Taxe Carbone censurée ‒ Communiqué des Jeunes d’avenir du Puy-de-Dôme
Le Conseil constitutionnel a censuré la semaine dernière tout le dispositif relatif à la mise en place d'une taxe Carbone pour le 1er janvier 2010.
Nous ne pouvons que nous féliciter de la censure de ce nouvel impôt Sarkozy repeint en vert.

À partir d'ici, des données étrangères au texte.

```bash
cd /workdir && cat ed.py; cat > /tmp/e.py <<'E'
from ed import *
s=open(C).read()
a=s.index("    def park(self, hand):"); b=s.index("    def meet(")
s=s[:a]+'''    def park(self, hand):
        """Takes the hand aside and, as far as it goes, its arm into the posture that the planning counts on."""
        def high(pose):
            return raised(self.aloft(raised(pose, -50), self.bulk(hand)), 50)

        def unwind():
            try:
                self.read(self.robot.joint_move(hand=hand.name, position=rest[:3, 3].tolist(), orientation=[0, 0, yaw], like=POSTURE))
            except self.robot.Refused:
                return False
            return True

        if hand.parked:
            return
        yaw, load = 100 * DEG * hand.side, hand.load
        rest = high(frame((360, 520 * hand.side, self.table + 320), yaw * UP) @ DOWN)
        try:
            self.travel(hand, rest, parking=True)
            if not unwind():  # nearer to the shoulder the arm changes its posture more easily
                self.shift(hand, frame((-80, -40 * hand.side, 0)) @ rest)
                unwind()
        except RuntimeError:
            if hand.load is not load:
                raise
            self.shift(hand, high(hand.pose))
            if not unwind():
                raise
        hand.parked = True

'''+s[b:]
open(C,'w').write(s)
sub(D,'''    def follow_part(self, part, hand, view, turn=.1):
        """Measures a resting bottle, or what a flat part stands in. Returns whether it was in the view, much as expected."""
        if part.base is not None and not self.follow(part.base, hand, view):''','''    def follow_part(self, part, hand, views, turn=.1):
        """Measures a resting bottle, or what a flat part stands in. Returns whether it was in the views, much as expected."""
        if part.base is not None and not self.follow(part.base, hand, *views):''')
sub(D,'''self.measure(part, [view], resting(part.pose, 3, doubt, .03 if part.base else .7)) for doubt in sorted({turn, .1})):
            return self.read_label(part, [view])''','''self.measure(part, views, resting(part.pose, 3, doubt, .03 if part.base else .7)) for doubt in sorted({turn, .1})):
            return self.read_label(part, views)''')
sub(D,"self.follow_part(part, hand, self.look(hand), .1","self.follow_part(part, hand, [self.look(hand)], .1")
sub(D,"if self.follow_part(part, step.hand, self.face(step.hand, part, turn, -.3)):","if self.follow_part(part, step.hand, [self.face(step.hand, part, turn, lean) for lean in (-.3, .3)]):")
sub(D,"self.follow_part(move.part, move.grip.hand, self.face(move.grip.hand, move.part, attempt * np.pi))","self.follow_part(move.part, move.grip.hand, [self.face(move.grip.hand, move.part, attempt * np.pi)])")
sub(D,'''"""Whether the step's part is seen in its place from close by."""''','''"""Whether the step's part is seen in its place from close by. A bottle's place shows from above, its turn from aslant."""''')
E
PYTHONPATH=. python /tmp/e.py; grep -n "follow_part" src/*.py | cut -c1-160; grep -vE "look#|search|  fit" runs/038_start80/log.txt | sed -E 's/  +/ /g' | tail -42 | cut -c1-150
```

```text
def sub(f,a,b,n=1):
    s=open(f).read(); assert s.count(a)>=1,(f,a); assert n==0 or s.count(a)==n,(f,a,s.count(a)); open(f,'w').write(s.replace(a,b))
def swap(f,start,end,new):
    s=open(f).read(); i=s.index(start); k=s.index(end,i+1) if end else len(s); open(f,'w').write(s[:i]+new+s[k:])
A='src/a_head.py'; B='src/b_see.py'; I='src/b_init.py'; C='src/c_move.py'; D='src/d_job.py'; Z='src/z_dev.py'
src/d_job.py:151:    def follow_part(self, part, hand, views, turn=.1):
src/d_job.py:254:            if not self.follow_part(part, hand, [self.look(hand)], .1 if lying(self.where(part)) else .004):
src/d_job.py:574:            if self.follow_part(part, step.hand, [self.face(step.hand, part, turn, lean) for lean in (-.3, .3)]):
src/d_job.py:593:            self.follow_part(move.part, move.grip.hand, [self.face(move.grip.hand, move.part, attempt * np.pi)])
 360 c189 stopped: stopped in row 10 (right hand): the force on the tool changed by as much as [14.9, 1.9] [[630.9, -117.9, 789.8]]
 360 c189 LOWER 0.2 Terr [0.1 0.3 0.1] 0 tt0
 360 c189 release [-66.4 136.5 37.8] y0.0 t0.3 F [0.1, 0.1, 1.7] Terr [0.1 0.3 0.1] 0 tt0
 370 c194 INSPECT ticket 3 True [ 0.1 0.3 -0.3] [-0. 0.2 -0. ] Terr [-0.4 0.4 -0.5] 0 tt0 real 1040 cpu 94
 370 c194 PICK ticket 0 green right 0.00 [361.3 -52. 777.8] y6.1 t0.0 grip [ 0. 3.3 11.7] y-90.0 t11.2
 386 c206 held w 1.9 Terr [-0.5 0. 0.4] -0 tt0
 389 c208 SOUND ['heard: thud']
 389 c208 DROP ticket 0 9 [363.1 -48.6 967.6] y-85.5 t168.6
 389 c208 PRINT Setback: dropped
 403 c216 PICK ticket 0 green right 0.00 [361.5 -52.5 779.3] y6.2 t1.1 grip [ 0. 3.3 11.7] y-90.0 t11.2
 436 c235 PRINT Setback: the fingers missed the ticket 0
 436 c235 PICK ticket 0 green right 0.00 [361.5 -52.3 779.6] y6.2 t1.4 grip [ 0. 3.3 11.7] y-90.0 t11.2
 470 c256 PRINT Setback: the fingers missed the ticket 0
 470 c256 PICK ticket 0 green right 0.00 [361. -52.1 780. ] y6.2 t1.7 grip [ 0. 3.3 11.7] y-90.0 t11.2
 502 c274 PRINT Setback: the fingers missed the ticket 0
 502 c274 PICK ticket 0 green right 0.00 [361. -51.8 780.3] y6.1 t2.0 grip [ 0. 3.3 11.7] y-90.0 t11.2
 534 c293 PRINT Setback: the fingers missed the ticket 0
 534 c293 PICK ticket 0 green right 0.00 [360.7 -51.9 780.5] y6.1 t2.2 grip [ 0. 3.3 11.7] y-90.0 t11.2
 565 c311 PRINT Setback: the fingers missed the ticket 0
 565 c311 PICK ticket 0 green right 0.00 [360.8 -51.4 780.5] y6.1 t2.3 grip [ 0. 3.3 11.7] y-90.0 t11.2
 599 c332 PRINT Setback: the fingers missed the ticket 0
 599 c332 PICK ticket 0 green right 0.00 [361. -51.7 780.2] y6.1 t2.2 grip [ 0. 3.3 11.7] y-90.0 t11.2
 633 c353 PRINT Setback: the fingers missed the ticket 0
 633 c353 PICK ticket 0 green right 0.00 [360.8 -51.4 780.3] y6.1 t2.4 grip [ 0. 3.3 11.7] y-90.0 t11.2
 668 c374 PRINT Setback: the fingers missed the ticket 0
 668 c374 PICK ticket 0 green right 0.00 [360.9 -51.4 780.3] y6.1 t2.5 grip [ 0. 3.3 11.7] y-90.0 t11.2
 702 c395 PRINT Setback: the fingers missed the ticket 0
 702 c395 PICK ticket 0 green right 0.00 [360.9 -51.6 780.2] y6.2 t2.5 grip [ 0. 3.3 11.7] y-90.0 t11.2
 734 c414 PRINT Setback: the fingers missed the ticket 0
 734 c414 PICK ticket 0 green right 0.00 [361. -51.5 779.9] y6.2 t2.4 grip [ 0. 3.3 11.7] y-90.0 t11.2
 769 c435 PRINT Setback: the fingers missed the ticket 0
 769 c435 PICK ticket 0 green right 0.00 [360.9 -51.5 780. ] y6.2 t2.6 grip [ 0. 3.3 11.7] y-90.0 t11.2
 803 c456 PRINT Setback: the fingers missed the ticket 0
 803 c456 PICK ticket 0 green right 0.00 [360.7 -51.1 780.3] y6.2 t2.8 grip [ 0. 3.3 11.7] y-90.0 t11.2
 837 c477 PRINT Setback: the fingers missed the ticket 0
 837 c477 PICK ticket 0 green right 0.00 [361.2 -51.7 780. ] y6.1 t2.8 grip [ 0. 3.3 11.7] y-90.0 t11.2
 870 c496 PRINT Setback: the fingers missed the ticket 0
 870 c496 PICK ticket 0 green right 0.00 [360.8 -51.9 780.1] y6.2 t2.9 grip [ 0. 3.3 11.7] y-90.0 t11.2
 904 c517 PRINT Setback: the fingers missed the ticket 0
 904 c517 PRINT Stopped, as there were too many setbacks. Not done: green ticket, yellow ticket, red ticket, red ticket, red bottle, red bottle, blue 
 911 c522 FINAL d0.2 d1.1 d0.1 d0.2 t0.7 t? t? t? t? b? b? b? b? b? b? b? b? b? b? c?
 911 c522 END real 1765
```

Dès août 2009, Ségolène Royal ainsi que Désirs d’avenir, et Jeunes d'avenir – <http://jeunesdavenir63.over-blog.com/article-35725959.html> –, ont rompu le consensus mou qui régnait autour de cette nouvelle taxe qui allait peser sur les ménages. Nous critiquions alors à l'époque une taxe « écologiquement inefficace et économiquement injuste ». Or, et malgré les insultes de démagogue ou de folle qu'a eu à endurer Ségolène Royal et son équipe il y a six mois – par les mêmes personnes qui aujourd'hui se réjouissent de la censure –, ce sont ces deux arguments qui ont été choisi par les Sages pour censurer le dispositif. En effet, celui-ci présentait beaucoup trop d'exemptions pour être efficace et juste, puisque selon le Conseil, « 93 % des émissions d'origine industrielle, hors carburant » n'auraient pas été taxés. Ainsi, étaient totalement exonérés les « centrales thermiques produisant de l'électricité, les émissions des 1.018 sites industriels les plus polluants » (raffineries, cimenteries, cokeries...), les transports aérien et routier de voyageurs. Encore une fois, ce sont les ménages qui auraient été alors essentiellement mis à contribution.
Nous, Jeunes d'avenir, ne croyons pas à une écologie punitive qui sanctionne le citoyen lambda qui n'a pas d'autres moyens pour travailler que de prendre sa voiture – le « Travailler plus pour gagner plus. » se transformerait alors en « Gagner plus pour pouvoir aller travailler ! ». Nous croyons à une fiscalité écologique qui, au contraire, encourage les produits verts et pénalise lourdement les produits les plus polluants, mais à la condition que des alternatives vertes existent à ces produits polluants ; c'est le cas du chauffage par exemple mais pas du transport tant qu'un réseau de transports en commun dense ne sera pas effectif ou tant que les Français n'auront pas accès à des véhicules propres électriques.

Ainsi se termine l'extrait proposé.